The SLG46120V is TIE-NEE! As in 1.6mm x 1.6mm with 12 pads. I created the component in 123d.circuits.io, laid out a PCB, and sent the exported gerber files off to OSHPark. After a mix-up (learning opportunity) concerning solder masks vs. paste files, I got a stencil ordered from OSH Stencils. I figured it's needed, given the size.. I am also building a test jig with pogo pins for programming it in-place using the GreenPAK3 Dev

This project uses a Silego GreenPAK CMIC to split a WS2812B data stream into two feeds, one identical to the input and one delayed by a selectable number of LEDs. This allows one to string lights in short strings hanging off a bus, kind of like icicle Christmas lights.

The Silego GreenPAK is a sort of FPGA that's got a very limited number of gates and can only be programmed once. The 12-pin SLG46120V used here is cheap, as you can get 5 for less than $1. I settled on that model because it had the largest number of DFFs, which I needed for the frequency dividers.

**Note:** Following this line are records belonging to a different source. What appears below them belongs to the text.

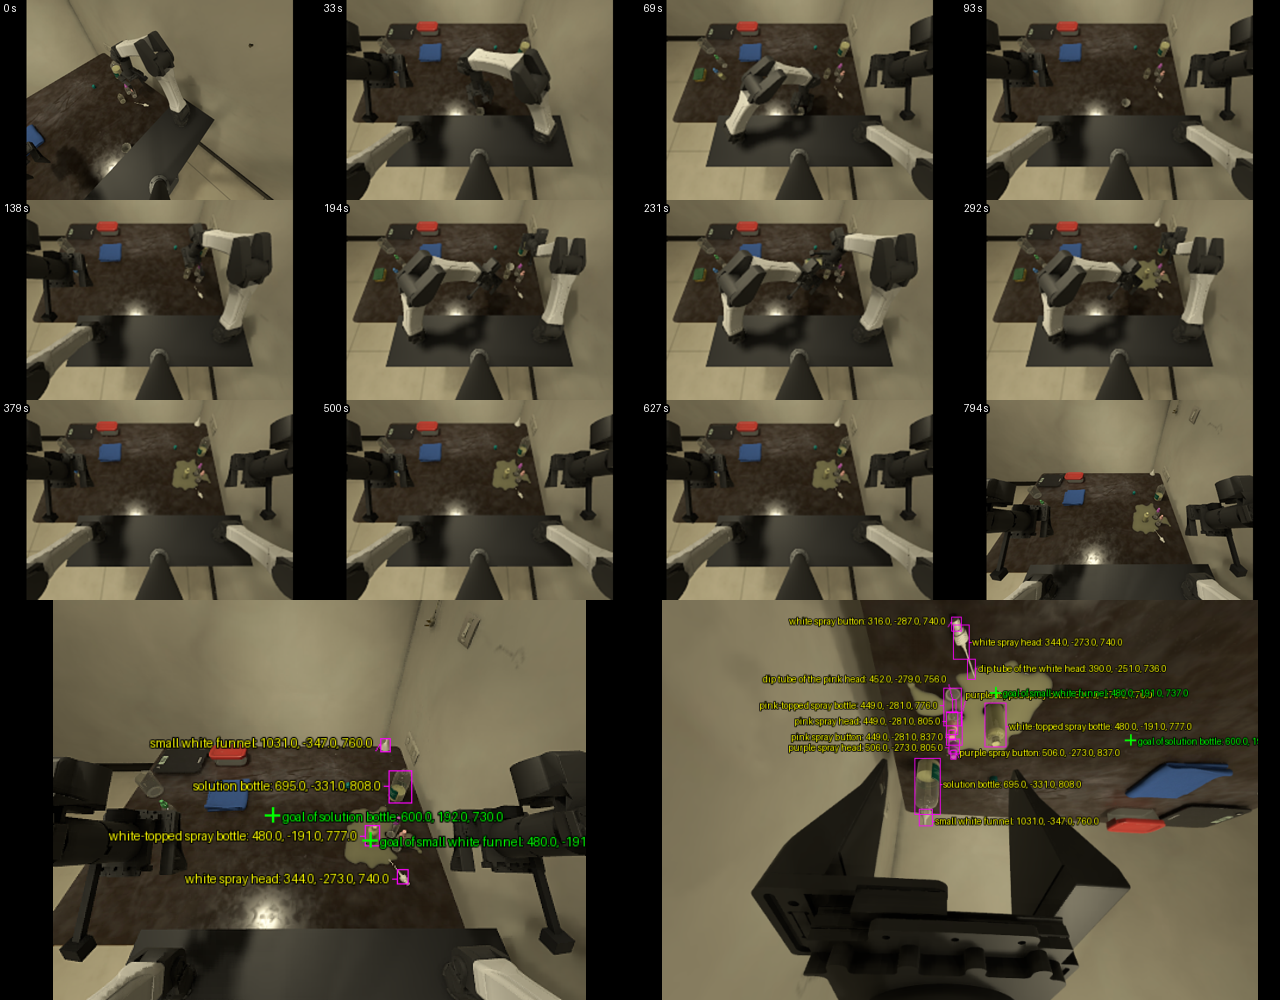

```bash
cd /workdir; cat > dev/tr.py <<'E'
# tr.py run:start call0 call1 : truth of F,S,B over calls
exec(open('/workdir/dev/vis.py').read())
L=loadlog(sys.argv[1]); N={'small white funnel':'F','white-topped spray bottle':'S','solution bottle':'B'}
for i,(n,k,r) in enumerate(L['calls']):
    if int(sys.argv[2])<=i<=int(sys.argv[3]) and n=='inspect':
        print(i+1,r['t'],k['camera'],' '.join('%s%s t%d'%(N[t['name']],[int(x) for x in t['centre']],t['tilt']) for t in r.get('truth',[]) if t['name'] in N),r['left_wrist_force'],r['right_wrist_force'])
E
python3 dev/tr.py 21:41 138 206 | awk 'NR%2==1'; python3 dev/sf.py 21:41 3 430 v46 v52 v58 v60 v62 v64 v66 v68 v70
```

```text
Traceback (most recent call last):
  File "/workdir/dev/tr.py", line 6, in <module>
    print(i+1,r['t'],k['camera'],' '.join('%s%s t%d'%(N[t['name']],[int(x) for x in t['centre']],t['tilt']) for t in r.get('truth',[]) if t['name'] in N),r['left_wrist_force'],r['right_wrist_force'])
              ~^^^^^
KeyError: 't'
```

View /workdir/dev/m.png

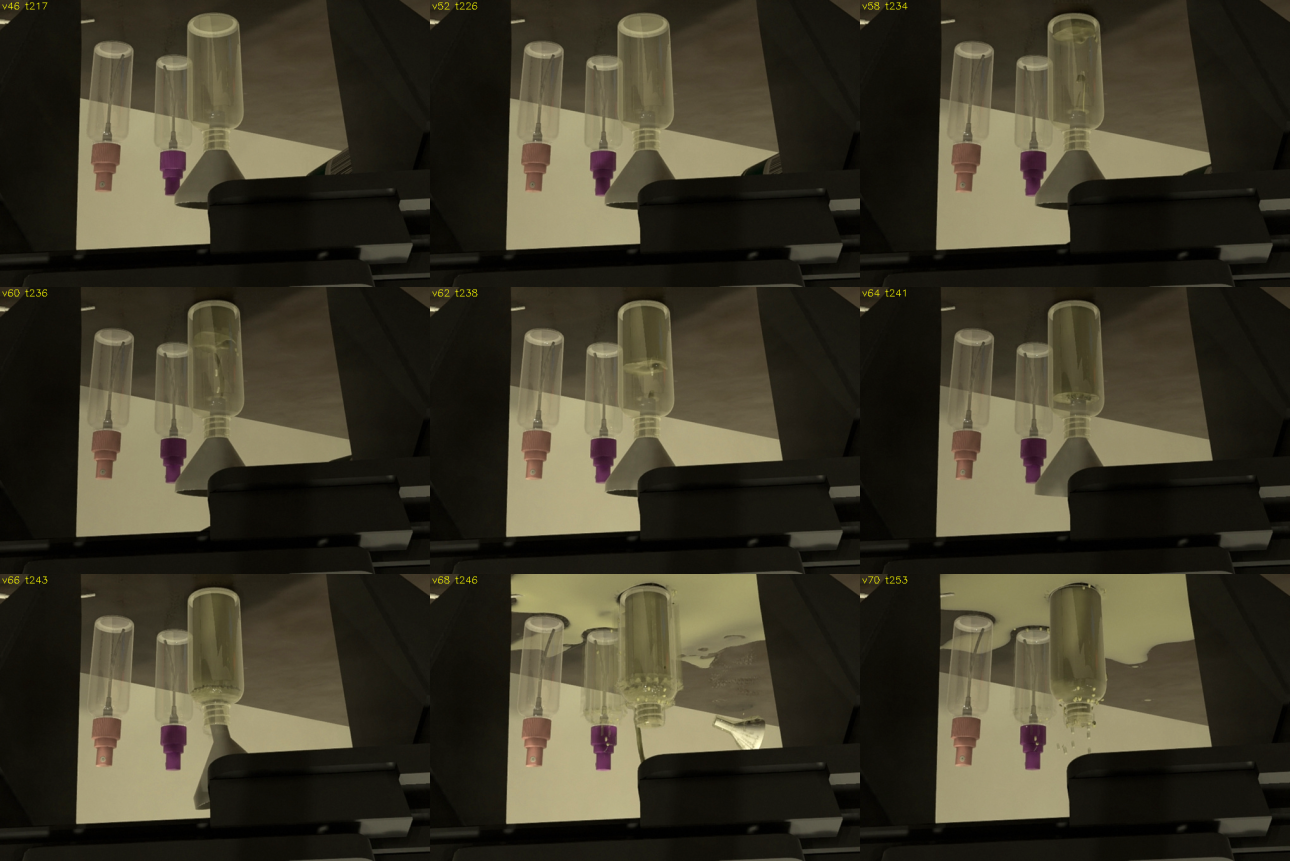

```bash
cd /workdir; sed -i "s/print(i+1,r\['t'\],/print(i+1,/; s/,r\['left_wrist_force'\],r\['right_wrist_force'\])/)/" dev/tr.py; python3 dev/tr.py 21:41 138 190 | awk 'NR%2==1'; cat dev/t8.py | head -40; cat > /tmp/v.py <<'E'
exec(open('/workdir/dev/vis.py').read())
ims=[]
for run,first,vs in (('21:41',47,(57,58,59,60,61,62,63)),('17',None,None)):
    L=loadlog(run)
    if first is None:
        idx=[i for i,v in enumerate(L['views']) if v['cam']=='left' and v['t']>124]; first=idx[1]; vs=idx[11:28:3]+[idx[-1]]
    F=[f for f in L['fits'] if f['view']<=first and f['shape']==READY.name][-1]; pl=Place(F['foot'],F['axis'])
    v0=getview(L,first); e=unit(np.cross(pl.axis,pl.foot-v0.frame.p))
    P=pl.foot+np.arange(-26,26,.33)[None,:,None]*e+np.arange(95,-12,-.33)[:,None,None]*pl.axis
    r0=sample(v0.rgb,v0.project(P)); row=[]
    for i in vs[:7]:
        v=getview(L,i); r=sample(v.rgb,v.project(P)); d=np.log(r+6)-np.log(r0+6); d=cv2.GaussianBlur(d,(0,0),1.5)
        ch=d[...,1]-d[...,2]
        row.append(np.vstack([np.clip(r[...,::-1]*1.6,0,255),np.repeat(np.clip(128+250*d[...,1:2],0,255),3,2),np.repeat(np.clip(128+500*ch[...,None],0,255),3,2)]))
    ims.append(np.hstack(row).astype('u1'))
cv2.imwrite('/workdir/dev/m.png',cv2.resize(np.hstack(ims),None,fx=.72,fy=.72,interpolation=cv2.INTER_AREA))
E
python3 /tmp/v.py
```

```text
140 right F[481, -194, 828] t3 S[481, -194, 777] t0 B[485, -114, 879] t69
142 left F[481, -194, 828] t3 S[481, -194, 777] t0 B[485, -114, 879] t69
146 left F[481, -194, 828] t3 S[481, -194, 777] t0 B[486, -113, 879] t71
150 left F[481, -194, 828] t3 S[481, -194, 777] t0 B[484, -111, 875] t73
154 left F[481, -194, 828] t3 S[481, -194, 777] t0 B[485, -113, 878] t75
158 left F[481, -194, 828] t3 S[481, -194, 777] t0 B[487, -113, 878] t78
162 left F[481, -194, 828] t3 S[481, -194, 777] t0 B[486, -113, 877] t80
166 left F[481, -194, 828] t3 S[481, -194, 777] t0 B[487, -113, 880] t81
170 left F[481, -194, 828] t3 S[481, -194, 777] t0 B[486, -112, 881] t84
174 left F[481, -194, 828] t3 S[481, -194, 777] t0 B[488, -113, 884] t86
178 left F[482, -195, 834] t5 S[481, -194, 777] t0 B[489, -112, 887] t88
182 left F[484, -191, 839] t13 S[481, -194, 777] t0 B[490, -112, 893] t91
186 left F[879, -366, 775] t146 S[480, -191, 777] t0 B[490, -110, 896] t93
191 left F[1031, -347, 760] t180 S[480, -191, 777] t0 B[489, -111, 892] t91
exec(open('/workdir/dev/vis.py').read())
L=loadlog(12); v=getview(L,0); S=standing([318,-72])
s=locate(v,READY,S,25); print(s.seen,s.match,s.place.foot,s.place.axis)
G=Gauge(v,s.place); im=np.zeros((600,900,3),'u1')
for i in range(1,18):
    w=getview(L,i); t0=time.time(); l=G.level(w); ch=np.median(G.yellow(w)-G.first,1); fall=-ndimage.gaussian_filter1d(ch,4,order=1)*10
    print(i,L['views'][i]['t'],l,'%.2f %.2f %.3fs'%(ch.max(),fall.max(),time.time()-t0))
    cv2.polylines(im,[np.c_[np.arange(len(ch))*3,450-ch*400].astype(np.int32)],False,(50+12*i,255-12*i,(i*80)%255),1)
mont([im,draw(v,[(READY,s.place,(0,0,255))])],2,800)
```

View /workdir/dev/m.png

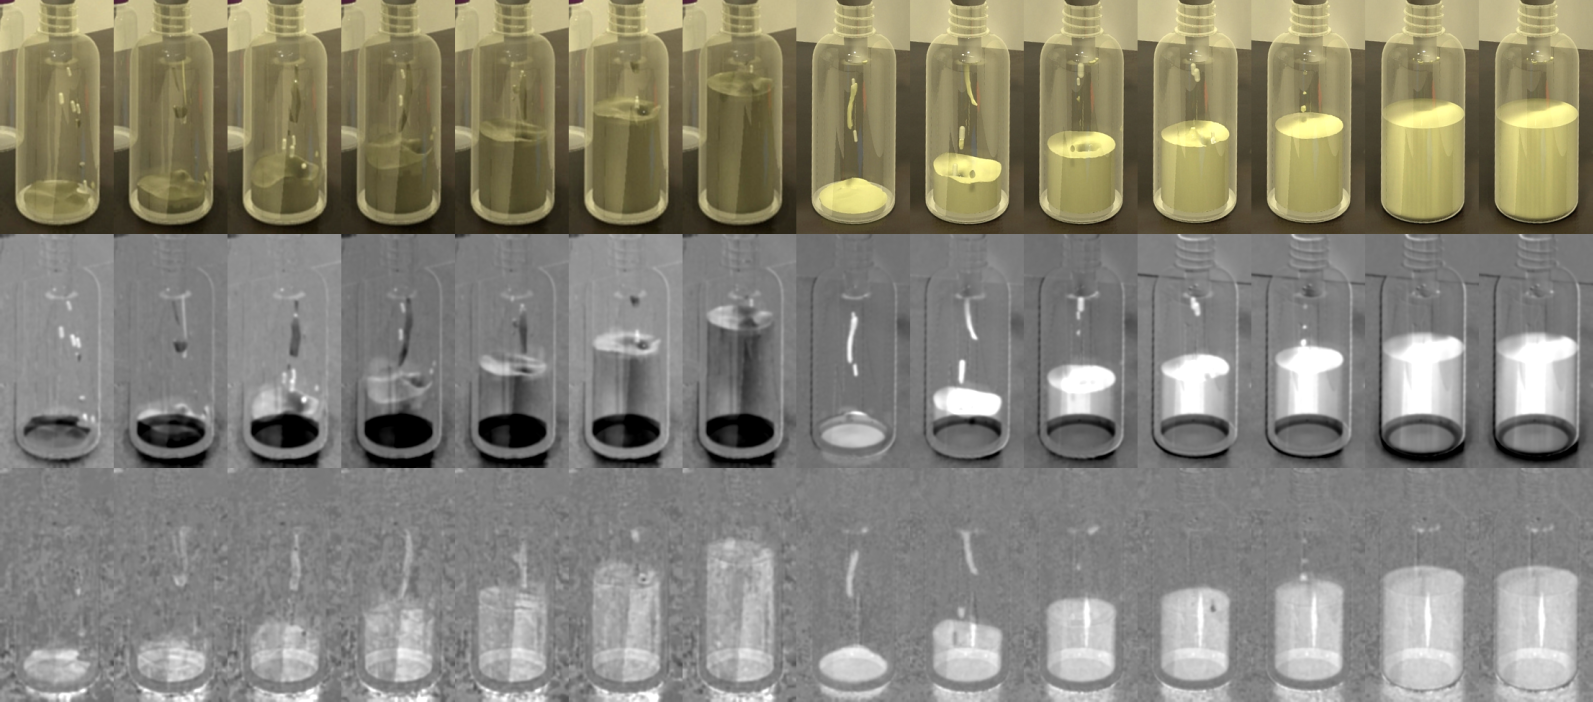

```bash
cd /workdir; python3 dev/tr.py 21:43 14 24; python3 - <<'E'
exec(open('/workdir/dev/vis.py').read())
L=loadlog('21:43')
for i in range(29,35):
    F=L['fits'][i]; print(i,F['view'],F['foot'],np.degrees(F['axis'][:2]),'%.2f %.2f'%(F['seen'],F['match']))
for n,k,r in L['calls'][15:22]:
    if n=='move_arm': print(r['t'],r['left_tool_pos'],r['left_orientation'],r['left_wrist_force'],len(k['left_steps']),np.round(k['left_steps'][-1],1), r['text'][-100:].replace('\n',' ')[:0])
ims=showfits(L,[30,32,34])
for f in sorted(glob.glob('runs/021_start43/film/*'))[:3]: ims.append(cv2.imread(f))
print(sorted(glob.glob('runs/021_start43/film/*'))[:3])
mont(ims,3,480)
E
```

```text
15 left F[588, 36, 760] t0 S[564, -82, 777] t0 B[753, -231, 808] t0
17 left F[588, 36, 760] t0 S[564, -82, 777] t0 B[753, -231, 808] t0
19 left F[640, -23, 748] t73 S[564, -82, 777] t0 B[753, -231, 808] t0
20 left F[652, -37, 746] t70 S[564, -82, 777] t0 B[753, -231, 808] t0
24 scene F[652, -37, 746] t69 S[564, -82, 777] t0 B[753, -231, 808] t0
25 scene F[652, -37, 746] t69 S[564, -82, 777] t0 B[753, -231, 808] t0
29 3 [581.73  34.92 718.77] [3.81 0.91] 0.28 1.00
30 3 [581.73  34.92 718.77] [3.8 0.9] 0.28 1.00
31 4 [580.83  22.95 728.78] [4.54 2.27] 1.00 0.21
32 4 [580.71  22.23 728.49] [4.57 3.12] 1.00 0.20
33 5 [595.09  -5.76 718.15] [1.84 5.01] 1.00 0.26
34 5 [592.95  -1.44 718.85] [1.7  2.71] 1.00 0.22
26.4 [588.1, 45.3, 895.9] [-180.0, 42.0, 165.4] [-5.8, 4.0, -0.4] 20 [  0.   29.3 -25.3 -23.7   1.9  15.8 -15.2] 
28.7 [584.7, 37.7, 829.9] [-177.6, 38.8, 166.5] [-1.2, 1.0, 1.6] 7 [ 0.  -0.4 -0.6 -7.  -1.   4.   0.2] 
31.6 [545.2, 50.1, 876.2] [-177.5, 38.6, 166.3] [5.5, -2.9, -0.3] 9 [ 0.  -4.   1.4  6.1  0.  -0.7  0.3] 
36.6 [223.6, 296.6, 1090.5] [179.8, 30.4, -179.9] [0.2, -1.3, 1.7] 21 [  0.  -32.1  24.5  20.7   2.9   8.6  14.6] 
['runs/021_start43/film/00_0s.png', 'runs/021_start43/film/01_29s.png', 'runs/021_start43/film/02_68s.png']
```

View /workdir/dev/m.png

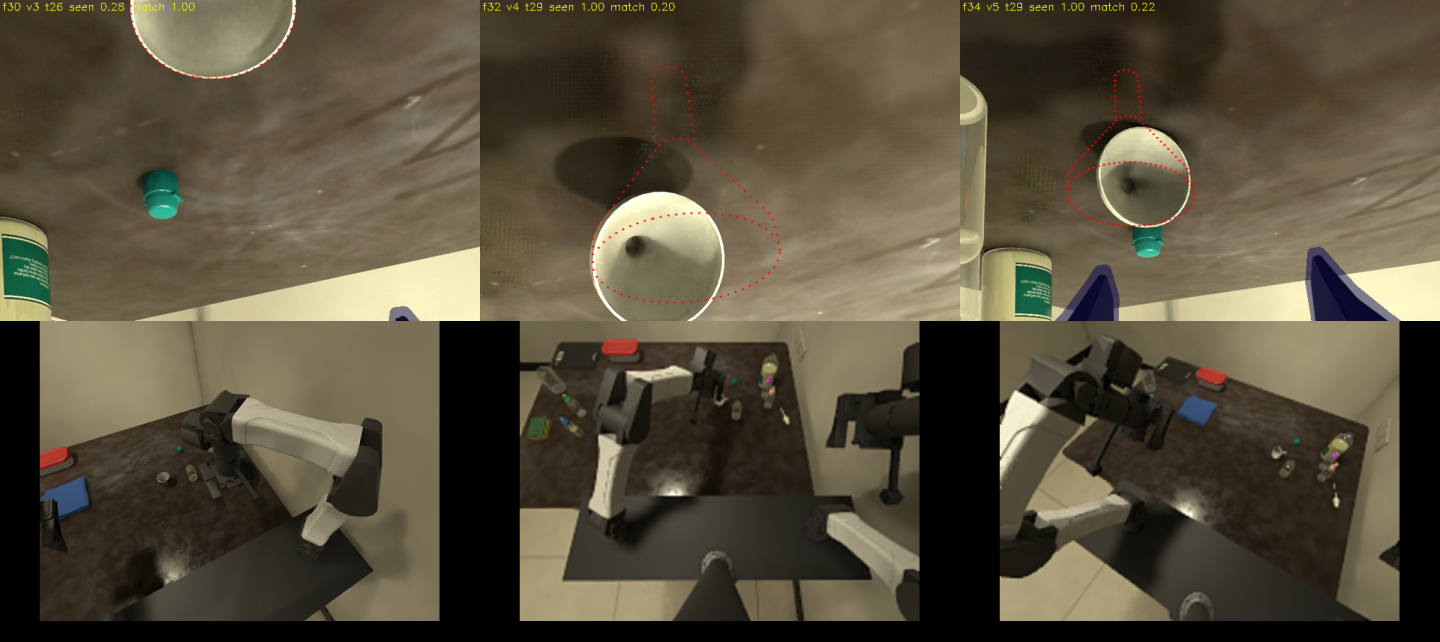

The GreenPAK Designer is a free download, and is used to layout the components, configure them, and connect them together, and create the bitstream used to program the chip. It also has the emulator portion that connects to the dev kit via USB for programming/debugging. The GreenPAK3 Dev Kit retails for $59 and includes 50 samples of each of four different chips.

The internals are covered in more detail in the project logs below. To summarize, the internal RC oscillator will trigger a reset when more than 10 microseconds have passed. The first pulse on D-In brings it out of reset until the next 10us blank. A counter creates a pulse every 24 input pulses, which is fed into a series of frequency dividers allowing a binary count up to 31 (2^5 - 1). The FD stages are compared to input pins (solder jumpers to ground) and raise another signal if all inputs match. When matching and the D-In pulse drops, a latch enables all following D-In pulses to also forward to D-Delay, until the next reset.

  • 1 × SLG46120V Silego SLG46120V CMIC
  • 1 × Capacitor 0.1uF 15V 0603 ceramic capacitor
  • 3 × 1x3 Header 2.54mm pitch 1x3 header

  • First prototype

    Pete11/25/2015 at 03:12 0 comments

    I finally got some time to work on this again. I put together the jig, soldered a blank CMIC and cap onto one of the boards, and tried to get it working with the dev kit; no dice. That's ok, I can still use the dev kit to program a chip then assemble it. First lesson learned: while the 3-pin headers look nice, there's not enough pad extending from the drill hole for the iron tip to reach. I had to use more flux than usual and just run the solder down the pogo pins until the heat spread to the pads as well. Ugly...

    So, that was my next task. I'm glad I got the stencil, as it worked great. Since both components are on one side, it's easy enough to fry them. Second lesson learned: the capacitors are taller, and the small amount of solder paste left by using the stencil did not reliably adhere them. Other than that, the frypan worked great.

    Next task: time to try it out. The DOut leg worked great. The DDelay leg flashed weirdly; With no delay, it appeared to be out of sync. Progressing lights were three-LEDs wide instead of two, illumination was too high, and coller was off. On the plus side, the overall pattern was recognizable. I suspect it's not enabling output on a 24-bit boundary, but on some other point in the data stream. Third lesson learned: don't program and populate all your prototype boards until you know if it works or not.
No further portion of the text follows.